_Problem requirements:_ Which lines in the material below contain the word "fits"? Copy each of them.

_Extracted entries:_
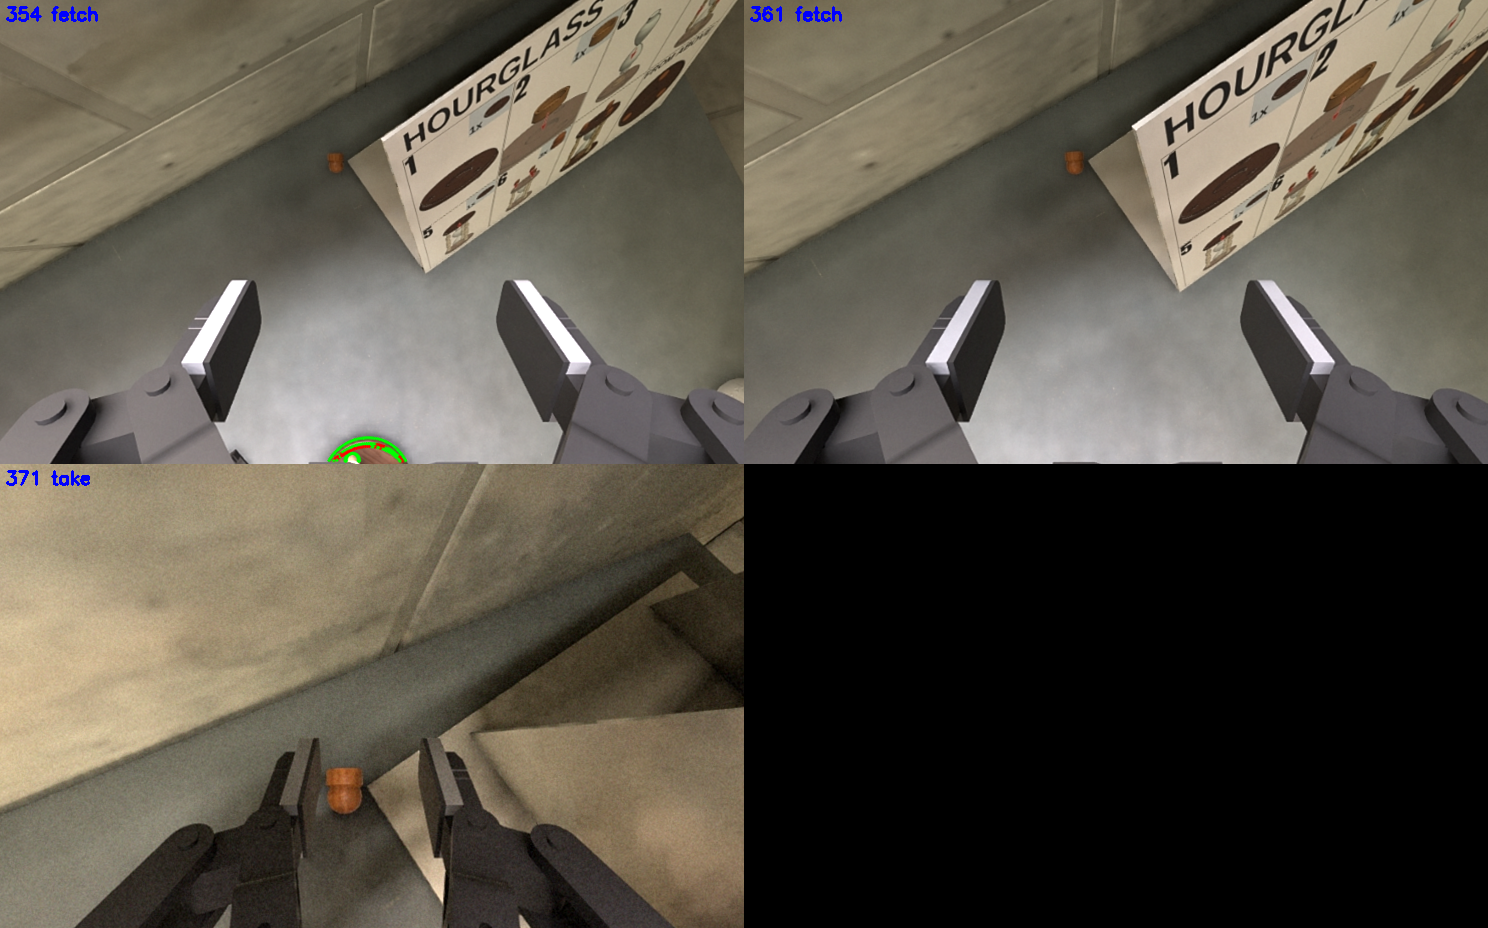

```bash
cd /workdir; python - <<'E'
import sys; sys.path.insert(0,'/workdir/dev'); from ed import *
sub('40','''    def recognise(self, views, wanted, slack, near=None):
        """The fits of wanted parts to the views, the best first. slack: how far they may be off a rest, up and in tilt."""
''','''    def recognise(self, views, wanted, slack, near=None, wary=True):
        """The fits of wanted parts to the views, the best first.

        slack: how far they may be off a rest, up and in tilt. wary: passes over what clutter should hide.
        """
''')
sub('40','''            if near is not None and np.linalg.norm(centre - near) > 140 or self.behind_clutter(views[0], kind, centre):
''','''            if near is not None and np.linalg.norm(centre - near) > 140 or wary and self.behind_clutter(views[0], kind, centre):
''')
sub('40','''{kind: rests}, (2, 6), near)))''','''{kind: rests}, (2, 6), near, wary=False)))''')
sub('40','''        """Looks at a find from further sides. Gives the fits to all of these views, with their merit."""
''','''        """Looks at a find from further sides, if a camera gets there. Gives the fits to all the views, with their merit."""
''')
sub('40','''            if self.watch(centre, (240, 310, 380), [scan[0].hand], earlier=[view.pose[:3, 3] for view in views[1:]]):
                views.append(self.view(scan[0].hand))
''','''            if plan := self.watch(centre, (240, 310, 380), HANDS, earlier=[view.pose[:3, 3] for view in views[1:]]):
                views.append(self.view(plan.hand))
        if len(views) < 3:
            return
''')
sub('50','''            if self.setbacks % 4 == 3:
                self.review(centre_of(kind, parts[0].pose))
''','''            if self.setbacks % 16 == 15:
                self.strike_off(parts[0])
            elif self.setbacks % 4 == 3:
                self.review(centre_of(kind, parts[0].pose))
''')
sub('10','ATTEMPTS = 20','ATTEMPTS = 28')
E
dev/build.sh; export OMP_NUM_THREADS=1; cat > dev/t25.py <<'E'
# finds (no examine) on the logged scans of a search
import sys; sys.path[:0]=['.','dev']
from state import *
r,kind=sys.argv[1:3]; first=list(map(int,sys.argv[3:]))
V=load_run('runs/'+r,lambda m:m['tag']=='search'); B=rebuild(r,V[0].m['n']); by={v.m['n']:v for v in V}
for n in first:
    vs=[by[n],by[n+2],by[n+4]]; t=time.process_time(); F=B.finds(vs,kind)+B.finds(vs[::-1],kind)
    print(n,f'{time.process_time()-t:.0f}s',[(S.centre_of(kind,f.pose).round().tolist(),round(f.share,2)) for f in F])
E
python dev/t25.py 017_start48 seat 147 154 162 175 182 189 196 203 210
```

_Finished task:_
        """The fits of wanted parts to the views, the best first. slack: how far they may be off a rest, up and in tilt."""
        """The fits of wanted parts to the views, the best first.
sub('40','''        """Looks at a find from further sides. Gives the fits to all of these views, with their merit."""
''','''        """Looks at a find from further sides, if a camera gets there. Gives the fits to all the views, with their merit."""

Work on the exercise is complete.